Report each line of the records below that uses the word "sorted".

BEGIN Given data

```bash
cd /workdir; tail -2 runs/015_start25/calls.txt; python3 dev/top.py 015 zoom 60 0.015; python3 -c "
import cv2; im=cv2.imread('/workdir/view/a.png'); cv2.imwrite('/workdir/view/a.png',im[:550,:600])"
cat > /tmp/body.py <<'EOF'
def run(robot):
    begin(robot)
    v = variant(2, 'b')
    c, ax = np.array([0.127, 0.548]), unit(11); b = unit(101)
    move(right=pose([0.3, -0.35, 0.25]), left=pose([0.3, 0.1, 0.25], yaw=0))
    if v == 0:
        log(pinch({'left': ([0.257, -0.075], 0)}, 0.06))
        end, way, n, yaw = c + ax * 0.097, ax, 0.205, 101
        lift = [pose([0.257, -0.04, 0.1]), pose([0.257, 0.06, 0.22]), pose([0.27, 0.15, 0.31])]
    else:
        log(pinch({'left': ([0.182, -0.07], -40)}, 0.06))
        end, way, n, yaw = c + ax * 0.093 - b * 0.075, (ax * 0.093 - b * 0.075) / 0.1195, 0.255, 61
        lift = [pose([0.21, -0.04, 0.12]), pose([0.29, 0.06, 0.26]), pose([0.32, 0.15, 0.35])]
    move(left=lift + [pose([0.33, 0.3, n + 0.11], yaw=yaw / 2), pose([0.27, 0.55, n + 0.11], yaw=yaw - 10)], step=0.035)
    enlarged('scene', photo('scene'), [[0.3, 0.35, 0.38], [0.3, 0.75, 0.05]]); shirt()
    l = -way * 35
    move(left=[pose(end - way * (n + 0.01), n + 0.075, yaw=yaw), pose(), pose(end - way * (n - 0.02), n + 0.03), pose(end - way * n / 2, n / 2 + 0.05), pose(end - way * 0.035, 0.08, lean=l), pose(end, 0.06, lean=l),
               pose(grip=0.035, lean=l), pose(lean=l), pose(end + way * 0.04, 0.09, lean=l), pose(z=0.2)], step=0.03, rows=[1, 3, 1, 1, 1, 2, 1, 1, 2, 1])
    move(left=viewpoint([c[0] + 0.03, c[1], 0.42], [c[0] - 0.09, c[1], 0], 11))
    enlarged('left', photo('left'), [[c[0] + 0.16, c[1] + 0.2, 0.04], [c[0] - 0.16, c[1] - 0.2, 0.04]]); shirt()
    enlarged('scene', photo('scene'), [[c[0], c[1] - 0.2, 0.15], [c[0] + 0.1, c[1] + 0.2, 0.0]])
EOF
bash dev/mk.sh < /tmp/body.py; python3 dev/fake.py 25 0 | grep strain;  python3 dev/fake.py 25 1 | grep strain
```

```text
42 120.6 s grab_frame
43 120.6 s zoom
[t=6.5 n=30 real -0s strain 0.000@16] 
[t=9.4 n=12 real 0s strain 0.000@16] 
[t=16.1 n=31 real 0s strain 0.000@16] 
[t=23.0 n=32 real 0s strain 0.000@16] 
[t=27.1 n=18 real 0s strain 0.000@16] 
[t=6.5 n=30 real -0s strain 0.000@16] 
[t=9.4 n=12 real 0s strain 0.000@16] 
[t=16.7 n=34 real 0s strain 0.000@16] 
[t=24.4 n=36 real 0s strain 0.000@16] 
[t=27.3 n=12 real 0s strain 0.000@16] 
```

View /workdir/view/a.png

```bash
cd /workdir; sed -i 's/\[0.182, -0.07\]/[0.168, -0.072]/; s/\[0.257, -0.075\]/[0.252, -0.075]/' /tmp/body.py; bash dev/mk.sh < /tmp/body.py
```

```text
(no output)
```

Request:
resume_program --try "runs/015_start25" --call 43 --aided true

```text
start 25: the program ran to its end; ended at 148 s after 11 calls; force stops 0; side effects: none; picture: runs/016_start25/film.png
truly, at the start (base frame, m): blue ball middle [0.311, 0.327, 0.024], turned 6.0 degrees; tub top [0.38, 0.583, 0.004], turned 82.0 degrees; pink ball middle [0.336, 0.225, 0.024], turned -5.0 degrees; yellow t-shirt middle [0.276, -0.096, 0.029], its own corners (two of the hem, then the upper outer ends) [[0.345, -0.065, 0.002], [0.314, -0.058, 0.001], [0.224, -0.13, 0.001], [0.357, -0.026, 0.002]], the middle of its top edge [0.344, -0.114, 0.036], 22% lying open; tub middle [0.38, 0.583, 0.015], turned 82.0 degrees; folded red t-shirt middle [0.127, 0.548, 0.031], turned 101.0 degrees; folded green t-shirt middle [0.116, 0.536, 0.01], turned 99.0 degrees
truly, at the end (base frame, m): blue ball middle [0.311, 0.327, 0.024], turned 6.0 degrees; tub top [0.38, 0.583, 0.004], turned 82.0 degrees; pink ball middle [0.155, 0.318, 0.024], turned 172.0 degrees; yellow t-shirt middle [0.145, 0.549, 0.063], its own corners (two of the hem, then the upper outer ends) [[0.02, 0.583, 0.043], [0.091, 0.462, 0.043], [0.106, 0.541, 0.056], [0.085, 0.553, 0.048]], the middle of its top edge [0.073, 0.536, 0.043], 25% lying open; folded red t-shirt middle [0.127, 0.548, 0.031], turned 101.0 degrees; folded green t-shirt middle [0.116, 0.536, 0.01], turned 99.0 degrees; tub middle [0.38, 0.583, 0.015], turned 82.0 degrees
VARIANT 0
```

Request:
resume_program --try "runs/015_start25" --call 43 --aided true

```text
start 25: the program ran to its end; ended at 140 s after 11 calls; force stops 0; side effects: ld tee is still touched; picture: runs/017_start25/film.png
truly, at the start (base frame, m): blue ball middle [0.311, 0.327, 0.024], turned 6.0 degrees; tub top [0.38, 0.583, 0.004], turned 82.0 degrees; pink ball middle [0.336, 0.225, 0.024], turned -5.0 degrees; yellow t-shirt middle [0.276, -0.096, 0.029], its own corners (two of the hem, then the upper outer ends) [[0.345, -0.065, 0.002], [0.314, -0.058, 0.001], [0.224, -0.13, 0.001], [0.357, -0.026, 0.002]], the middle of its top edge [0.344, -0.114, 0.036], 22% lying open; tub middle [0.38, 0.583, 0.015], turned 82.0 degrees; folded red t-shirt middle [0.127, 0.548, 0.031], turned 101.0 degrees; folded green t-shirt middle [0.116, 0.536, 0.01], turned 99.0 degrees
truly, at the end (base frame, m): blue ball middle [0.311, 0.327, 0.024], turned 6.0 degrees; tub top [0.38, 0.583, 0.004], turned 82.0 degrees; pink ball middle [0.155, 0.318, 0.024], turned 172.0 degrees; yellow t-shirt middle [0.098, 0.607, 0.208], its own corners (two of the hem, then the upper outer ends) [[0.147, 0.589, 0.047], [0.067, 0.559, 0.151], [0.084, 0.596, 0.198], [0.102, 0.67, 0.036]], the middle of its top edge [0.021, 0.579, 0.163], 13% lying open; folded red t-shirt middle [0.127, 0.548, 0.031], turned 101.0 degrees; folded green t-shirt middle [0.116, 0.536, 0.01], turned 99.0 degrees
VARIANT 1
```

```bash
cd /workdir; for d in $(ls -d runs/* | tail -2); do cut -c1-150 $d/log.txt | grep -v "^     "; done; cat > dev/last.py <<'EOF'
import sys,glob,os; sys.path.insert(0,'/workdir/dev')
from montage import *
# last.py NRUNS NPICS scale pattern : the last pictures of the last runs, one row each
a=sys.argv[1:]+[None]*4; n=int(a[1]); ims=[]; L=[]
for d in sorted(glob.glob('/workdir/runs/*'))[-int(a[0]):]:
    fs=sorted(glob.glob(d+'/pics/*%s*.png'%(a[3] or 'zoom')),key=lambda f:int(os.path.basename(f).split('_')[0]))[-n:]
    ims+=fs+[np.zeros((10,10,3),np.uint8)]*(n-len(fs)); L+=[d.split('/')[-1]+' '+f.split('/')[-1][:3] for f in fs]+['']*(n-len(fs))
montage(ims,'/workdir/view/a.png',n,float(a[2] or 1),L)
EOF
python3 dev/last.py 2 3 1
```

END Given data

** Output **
for d in sorted(glob.glob('/workdir/runs/*'))[-int(a[0]):]:
    fs=sorted(glob.glob(d+'/pics/*%s*.png'%(a[3] or 'zoom')),key=lambda f:int(os.path.basename(f).split('_')[0]))[-n:]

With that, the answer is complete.